If speculative stocks form a large percentage of your portfolio, you can take advantage of the bear market to increase the weight of blue-chip stocks. This will help you balance your investments and provide stability to your portfolio.
Conclusion
While no foolproof bear market strategies exist, you can follow the steps mentioned to identify fundamentally strong stocks in a bear market. Adding them to your holdings will set your portfolio for growth for the upcoming bull market. Happy investing!
Frequently Asked Questions
1. Which strategy is best for a bear market?

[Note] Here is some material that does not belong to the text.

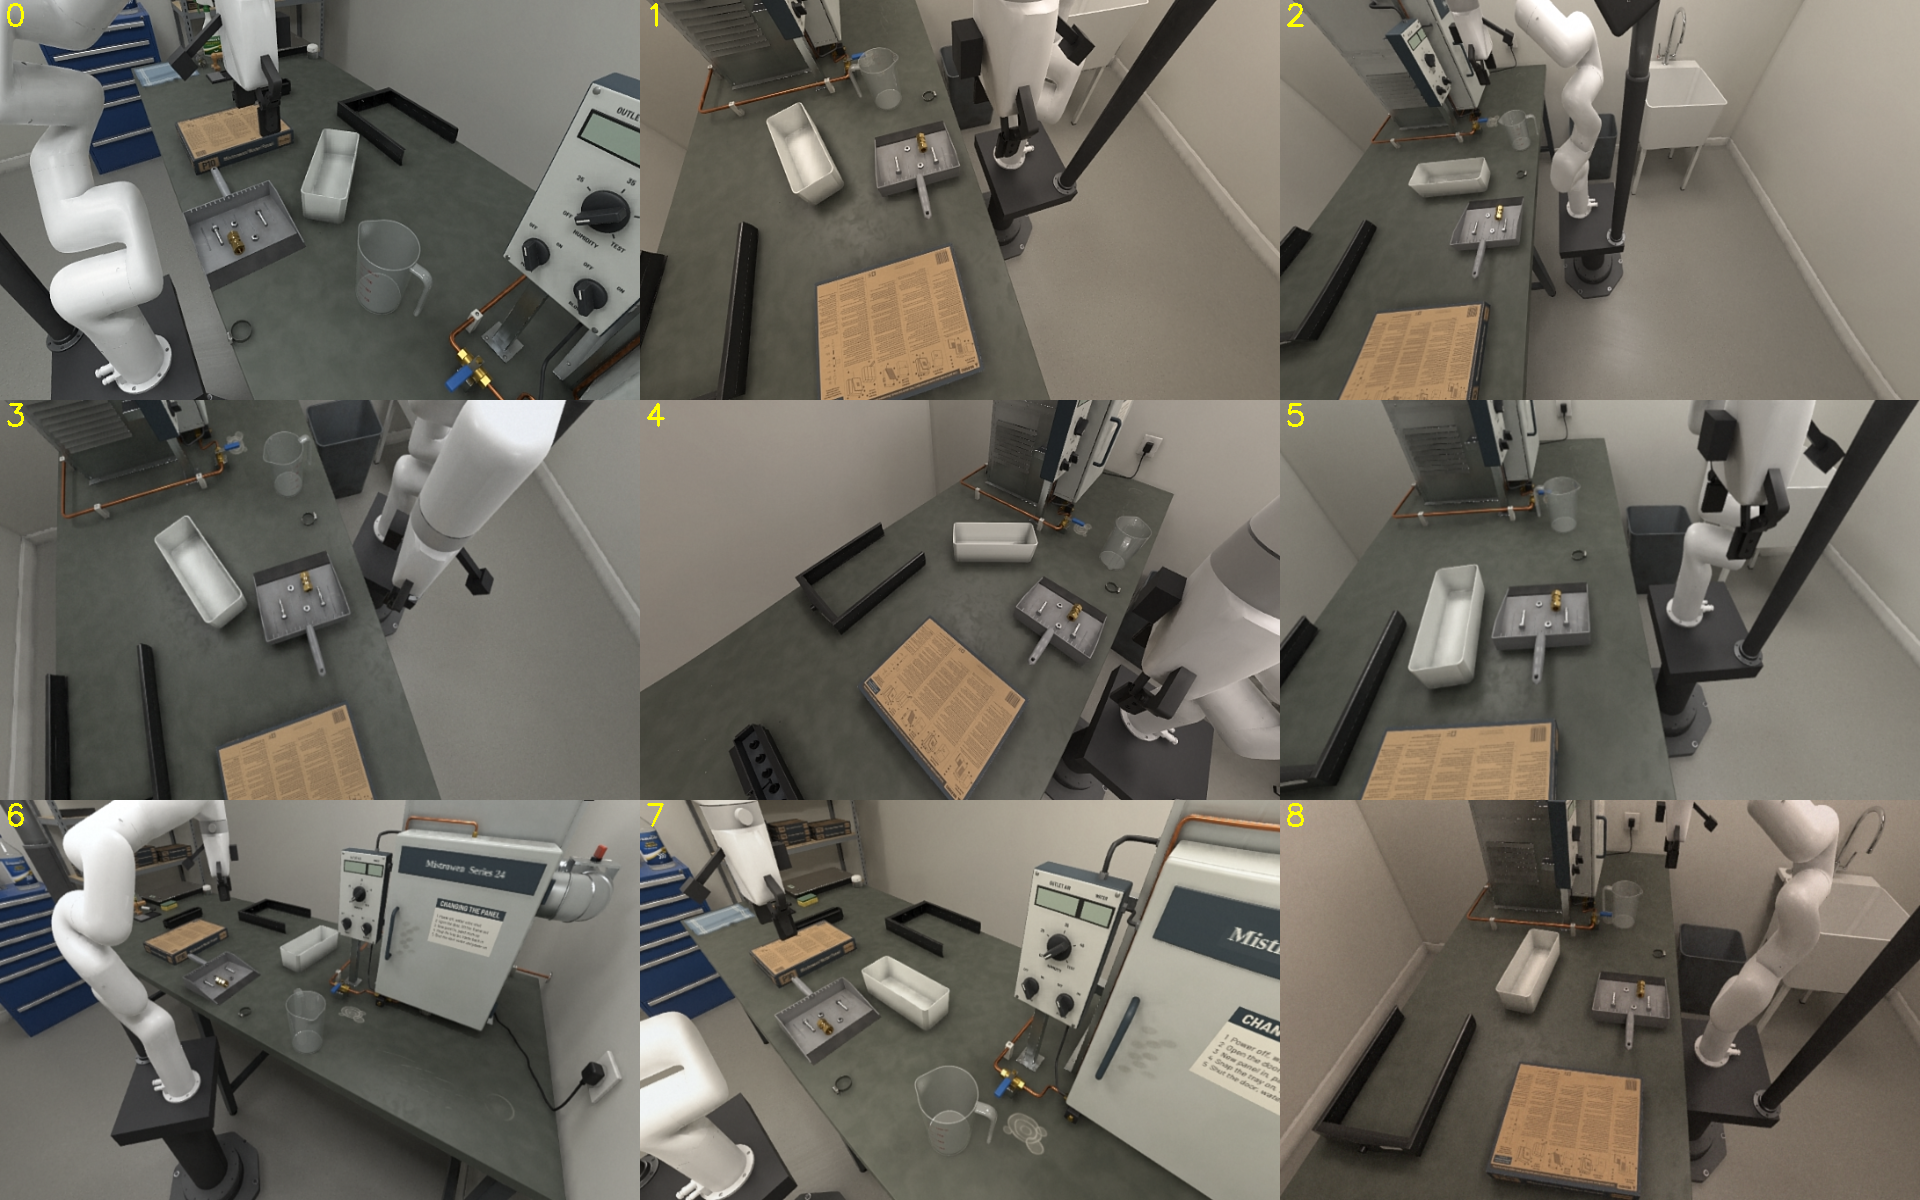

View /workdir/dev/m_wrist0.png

Focus on capital preservation, diversify into defensive sectors, consider dollar-cost averaging, use stop-loss orders, and explore hedging strategies like options or inverse ETFs.
2. How do you evaluate a stock in the stock market?
Analyze financial statements (P/E ratio, revenue growth, debt levels), assess industry trends, check management quality, and review technical indicators like moving averages and volume trends.
3. How to predict a bear market?
Monitor economic indicators (GDP decline, rising unemployment, yield curve inversion), central bank policies, market sentiment, and corporate earnings reports.
4. What stocks do well in a bear market?
Defensive sectors like healthcare, utilities, consumer staples, and discount retailers tend to be more resilient.